Obviously, the ability of an attorney and a client to communicate with one another is an essential adjunct to the exercise of the right to counsel. Without a means by which a client may solicit and receive advice, and an attorney transmit it, the right may be an empty one. It follows that arrangements between the two, if proper in other respects, are not subject to invasion merely because that might, as here, make easier the execution of a judgment of a court, or, by way of further example, even the apprehension of a fugitive from justice,

Not only policy, but practical considerations interdict such an exclusion from the embrace of the privilege. For a different rule would be counterproductive. Bad enough that it would thwart rather than encourage resort to counsel, once it becomes known that the address of a client is not protected by the privilege, it may be expected that, thereafter, when a client wishes an address withheld, it rarely would be found within the ken of the lawyer. The result of such a narrowing of the privilege, therefore, would in all likelihood not be to open up a source of information but to close down the channel of communication by which, for instance, a lawyer may now be able to negotiate the surrender of a client to the authorities.
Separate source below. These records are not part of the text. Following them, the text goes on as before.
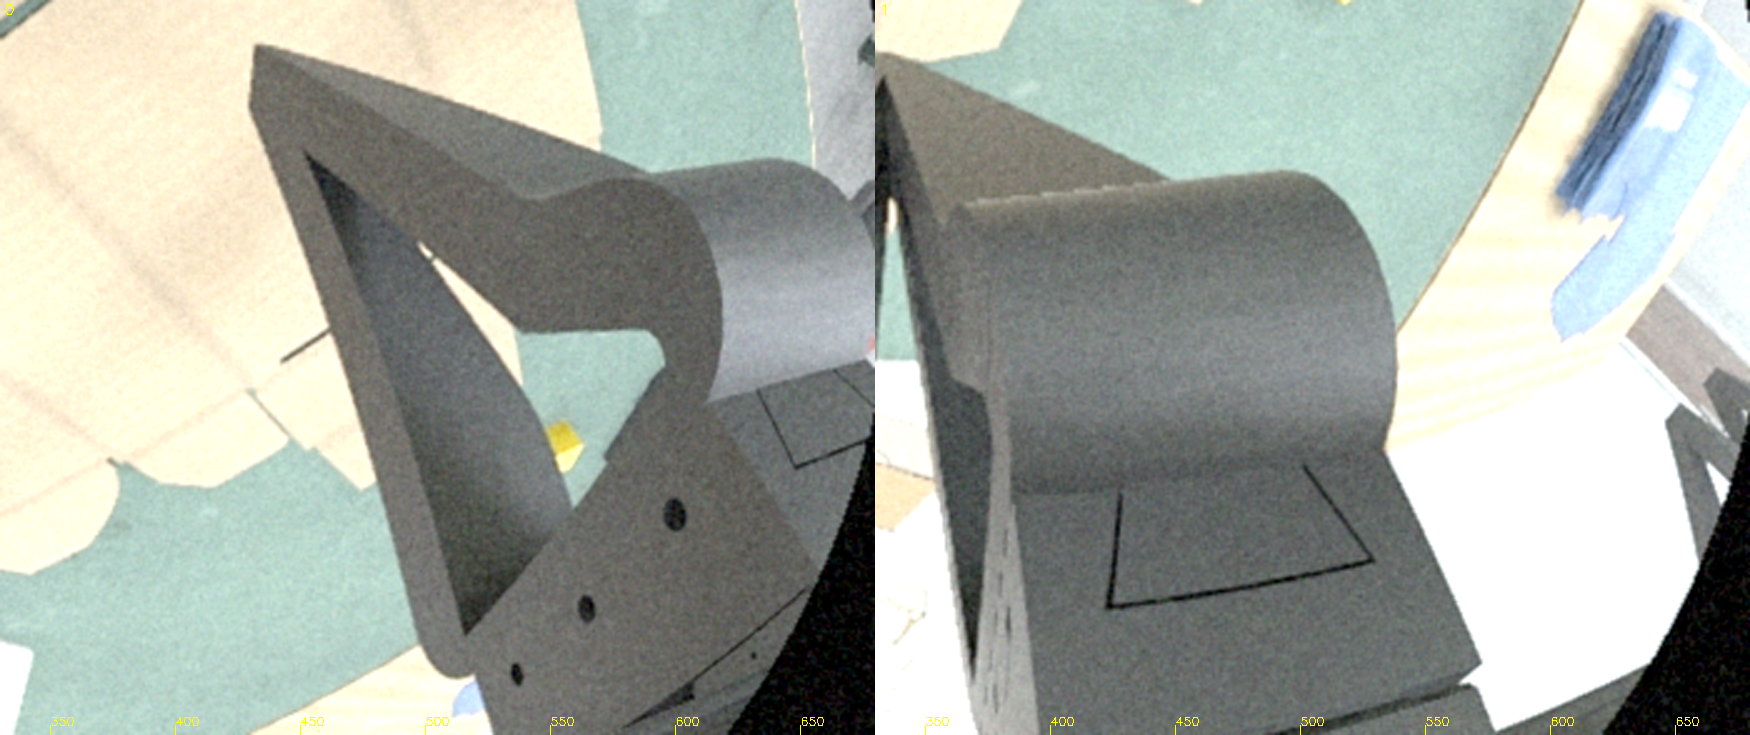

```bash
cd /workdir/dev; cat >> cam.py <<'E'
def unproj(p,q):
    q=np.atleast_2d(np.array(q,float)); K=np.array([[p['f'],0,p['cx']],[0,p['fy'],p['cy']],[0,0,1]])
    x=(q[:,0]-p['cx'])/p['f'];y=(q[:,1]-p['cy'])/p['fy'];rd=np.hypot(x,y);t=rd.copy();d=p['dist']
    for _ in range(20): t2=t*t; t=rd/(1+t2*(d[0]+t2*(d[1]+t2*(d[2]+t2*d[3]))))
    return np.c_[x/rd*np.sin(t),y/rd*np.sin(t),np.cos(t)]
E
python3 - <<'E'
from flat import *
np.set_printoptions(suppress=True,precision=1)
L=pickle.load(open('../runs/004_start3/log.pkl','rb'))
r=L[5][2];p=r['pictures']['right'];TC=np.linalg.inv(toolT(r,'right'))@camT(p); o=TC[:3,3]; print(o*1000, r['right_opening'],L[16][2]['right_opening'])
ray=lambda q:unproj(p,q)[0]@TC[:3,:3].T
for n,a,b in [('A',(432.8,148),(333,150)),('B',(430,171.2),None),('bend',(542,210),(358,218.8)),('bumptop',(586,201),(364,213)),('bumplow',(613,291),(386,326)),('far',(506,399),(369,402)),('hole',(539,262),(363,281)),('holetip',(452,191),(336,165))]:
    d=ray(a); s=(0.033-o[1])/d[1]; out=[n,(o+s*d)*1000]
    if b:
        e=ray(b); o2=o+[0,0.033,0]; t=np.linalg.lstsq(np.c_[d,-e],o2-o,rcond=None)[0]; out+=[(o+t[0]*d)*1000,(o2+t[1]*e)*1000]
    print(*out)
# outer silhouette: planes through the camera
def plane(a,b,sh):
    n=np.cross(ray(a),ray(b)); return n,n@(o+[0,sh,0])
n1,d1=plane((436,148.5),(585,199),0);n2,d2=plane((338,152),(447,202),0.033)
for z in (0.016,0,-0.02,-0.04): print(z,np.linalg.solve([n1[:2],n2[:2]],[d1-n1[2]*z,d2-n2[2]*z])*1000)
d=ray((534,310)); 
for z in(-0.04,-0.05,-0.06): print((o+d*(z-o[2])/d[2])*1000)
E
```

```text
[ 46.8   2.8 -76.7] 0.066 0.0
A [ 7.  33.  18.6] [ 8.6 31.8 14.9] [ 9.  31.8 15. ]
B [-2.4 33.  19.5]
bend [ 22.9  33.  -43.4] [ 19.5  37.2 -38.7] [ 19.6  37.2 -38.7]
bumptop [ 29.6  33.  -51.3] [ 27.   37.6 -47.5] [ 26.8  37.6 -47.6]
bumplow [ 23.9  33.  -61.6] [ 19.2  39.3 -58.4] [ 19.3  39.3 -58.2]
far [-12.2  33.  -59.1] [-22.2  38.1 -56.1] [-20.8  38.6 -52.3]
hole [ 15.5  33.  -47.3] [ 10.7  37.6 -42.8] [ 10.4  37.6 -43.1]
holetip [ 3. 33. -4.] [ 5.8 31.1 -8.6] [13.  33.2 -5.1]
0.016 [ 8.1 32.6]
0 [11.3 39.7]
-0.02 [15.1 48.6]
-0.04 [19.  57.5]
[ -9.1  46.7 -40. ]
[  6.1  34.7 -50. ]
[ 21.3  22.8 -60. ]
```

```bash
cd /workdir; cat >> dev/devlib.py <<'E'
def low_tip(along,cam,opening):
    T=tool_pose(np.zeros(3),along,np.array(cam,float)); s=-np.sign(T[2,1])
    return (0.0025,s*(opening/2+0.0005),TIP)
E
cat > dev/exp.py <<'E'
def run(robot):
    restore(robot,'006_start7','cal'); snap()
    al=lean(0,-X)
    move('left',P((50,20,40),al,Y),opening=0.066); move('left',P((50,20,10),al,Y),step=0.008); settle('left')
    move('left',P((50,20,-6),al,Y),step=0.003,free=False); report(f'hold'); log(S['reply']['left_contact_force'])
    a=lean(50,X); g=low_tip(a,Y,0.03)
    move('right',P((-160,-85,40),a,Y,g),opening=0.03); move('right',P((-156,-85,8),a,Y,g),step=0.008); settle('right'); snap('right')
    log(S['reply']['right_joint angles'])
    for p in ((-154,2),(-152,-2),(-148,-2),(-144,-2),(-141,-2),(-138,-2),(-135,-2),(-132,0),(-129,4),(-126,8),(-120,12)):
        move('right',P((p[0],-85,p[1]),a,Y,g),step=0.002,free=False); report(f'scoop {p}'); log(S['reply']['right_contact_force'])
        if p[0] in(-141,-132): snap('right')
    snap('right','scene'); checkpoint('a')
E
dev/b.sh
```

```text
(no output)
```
Cases requiring lawyers to disclose the names of their clients are not analogous. Such decisions in the main are premised on either the principle that every litigant is entitled to know his opponent or the fact that the information is essential to the preliminary determination of the very existence of an attorney-client relationship (see, e.g., 8 Wigmore, Evidence [McNaughton rev, 1961], § 2313; Harriman v Jones, 58 NH 328). Clearly, these arguments have no force here; neither the client’s identity nor the existence of the relationship has ever been in doubt.

Nor does CPLR 3118 permit a breach of the privilege. That section, in existence in its present form only some 15 years, is, purely and simply, a discovery device. In establishing a procedure for obtaining an opposing party’s address, it provides for the making of a demand which, though it would customarily be addressed to the lawyer as the litigation agent for his client, is substantively one made on the client precisely as is a demand for a bill of particulars, a notice to take a deposition, *229a notice to admit, or the like. The sanction for failure to comply in all these cases is not to force the disclosure of the facts from the attorney but, instead, the usual penalties affecting the client’s position in the litigation itself, such as preclusion or dismissal or stay of proceedings (see, e.g., 99 Plaintiffs v Vanderbilt, 1 Abb Prac 193 [plaintiffs’ action stayed pending compliance with order to produce addresses]; CPLR 3126; 3A Weinstein-Korn-Miller, NY Civ Prac, par 3118.02). So it is not uncommon for some litigants to drop a suit or a defense rather than provide deposition testimony or pleading particulars unexpectedly ordered to be furnished; indeed, the Government itself does so from time to time under similar circumstances to maintain the confidentiality of evidence it would rather not reveal. That does not mean that the attorney for the private party in the one case, or the attorney for the Government in the other, is free, absent waiver by each one’s client, to disclose the information which the client was ready to suffer prejudice to protect.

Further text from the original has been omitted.